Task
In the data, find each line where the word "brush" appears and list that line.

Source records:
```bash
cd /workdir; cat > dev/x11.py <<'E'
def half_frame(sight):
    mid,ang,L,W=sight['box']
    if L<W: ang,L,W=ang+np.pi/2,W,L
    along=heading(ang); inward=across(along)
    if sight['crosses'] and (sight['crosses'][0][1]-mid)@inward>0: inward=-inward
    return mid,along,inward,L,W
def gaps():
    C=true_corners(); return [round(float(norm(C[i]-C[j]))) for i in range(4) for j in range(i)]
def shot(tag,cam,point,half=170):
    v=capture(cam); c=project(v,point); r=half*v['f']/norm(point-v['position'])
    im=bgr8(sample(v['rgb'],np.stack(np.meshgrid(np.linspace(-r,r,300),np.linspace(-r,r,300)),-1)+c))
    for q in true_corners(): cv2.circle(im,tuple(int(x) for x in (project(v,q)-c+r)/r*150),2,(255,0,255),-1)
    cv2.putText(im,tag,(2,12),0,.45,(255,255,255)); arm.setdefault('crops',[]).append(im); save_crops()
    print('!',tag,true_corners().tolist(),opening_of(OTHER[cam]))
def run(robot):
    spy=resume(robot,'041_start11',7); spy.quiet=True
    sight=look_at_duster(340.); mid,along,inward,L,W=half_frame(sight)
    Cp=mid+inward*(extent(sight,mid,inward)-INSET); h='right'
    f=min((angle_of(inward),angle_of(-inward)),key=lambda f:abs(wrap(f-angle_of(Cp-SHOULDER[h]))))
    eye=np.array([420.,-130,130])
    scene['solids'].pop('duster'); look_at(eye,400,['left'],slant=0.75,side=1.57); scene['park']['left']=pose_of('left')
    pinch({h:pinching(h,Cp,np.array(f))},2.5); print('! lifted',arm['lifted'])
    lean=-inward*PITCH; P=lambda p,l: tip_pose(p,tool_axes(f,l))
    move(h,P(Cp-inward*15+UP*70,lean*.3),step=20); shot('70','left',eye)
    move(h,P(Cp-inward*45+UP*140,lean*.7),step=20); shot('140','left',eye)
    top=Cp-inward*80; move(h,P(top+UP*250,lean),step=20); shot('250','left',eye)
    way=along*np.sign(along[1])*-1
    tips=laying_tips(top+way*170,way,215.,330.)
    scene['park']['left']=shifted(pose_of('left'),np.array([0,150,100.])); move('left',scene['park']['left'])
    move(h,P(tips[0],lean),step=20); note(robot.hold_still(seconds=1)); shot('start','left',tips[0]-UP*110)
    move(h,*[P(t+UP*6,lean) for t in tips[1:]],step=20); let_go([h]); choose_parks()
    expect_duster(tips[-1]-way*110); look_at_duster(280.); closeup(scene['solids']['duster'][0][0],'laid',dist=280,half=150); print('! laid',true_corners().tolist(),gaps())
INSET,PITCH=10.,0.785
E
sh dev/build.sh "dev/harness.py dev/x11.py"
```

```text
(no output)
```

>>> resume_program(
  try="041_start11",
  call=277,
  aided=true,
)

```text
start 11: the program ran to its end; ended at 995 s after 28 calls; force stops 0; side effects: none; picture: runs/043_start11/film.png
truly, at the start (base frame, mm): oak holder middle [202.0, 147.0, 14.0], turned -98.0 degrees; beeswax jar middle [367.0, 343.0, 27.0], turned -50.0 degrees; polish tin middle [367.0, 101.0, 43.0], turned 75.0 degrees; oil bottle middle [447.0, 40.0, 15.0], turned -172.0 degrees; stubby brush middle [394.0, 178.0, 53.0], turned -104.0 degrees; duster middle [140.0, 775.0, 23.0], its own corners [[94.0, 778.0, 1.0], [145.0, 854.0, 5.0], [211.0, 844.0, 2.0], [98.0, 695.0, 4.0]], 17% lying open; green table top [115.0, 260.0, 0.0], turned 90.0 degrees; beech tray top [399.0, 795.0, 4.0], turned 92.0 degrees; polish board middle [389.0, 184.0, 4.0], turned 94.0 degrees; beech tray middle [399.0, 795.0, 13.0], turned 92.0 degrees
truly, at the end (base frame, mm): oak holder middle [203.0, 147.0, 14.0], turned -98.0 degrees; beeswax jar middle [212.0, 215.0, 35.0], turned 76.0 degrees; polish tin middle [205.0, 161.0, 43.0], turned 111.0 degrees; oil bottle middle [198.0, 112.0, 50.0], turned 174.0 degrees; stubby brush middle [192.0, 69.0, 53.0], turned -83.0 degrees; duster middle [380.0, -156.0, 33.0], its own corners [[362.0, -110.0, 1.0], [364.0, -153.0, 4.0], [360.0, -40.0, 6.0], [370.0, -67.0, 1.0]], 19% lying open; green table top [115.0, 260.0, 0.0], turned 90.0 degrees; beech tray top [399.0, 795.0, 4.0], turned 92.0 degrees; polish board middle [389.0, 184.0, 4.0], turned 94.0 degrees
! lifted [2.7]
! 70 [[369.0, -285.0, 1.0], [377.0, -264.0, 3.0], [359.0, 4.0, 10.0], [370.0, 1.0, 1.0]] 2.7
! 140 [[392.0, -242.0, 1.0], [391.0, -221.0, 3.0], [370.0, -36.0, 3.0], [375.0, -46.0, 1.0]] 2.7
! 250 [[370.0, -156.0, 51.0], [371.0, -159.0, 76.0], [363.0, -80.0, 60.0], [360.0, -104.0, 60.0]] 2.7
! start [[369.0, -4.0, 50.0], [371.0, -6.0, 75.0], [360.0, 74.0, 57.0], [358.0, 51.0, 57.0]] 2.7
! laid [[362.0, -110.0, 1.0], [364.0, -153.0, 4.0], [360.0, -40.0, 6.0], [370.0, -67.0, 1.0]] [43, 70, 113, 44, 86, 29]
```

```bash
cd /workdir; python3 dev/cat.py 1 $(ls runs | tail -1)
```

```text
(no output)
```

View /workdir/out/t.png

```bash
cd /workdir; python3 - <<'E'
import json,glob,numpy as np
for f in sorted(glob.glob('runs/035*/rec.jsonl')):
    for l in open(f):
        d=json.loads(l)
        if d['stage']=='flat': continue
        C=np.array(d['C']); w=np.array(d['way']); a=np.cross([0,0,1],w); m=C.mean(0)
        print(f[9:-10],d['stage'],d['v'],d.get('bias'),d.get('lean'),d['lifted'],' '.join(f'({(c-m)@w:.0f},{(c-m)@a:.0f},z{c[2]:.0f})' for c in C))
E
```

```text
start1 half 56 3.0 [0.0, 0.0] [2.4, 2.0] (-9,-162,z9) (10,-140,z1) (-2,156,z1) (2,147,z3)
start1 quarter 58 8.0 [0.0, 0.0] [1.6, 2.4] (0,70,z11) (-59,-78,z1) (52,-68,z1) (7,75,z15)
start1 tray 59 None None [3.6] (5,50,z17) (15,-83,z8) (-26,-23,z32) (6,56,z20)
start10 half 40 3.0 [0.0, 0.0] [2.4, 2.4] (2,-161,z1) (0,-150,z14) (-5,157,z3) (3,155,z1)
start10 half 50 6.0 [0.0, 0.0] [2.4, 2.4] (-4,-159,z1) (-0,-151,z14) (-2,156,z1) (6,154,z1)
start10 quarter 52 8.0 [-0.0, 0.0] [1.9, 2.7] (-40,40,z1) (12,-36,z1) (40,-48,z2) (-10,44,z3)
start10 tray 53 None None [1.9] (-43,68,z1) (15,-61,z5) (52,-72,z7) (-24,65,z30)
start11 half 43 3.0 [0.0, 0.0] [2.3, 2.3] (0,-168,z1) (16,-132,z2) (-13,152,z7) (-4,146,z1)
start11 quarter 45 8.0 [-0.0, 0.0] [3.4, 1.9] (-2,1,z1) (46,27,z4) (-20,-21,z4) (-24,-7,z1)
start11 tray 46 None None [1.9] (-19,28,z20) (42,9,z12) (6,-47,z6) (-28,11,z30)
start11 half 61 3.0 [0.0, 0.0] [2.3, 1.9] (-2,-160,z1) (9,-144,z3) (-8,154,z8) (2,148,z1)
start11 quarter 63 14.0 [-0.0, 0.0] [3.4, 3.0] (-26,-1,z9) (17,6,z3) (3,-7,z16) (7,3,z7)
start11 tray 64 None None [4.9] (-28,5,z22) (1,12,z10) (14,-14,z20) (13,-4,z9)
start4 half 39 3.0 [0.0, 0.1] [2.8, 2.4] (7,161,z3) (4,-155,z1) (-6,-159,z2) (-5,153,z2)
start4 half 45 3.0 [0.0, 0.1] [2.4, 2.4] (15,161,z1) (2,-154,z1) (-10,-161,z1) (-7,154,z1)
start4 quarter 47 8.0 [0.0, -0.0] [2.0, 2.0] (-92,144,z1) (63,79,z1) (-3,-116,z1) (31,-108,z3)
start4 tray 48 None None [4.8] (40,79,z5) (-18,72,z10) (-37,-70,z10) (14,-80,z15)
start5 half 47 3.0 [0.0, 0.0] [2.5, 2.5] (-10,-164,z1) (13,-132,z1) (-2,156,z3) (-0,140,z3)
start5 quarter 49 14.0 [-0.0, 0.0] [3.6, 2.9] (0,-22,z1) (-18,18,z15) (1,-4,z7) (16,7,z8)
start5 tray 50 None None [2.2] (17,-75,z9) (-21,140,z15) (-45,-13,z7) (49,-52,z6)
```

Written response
truly, at the start (base frame, mm): oak holder middle [202.0, 147.0, 14.0], turned -98.0 degrees; beeswax jar middle [367.0, 343.0, 27.0], turned -50.0 degrees; polish tin middle [367.0, 101.0, 43.0], turned 75.0 degrees; oil bottle middle [447.0, 40.0, 15.0], turned -172.0 degrees; stubby brush middle [394.0, 178.0, 53.0], turned -104.0 degrees; duster middle [140.0, 775.0, 23.0], its own corners [[94.0, 778.0, 1.0], [145.0, 854.0, 5.0], [211.0, 844.0, 2.0], [98.0, 695.0, 4.0]], 17% lying open; green table top [115.0, 260.0, 0.0], turned 90.0 degrees; beech tray top [399.0, 795.0, 4.0], turned 92.0 degrees; polish board middle [389.0, 184.0, 4.0], turned 94.0 degrees; beech tray middle [399.0, 795.0, 13.0], turned 92.0 degrees
truly, at the end (base frame, mm): oak holder middle [203.0, 147.0, 14.0], turned -98.0 degrees; beeswax jar middle [212.0, 215.0, 35.0], turned 76.0 degrees; polish tin middle [205.0, 161.0, 43.0], turned 111.0 degrees; oil bottle middle [198.0, 112.0, 50.0], turned 174.0 degrees; stubby brush middle [192.0, 69.0, 53.0], turned -83.0 degrees; duster middle [380.0, -156.0, 33.0], its own corners [[362.0, -110.0, 1.0], [364.0, -153.0, 4.0], [360.0, -40.0, 6.0], [370.0, -67.0, 1.0]], 19% lying open; green table top [115.0, 260.0, 0.0], turned 90.0 degrees; beech tray top [399.0, 795.0, 4.0], turned 92.0 degrees; polish board middle [389.0, 184.0, 4.0], turned 94.0 degrees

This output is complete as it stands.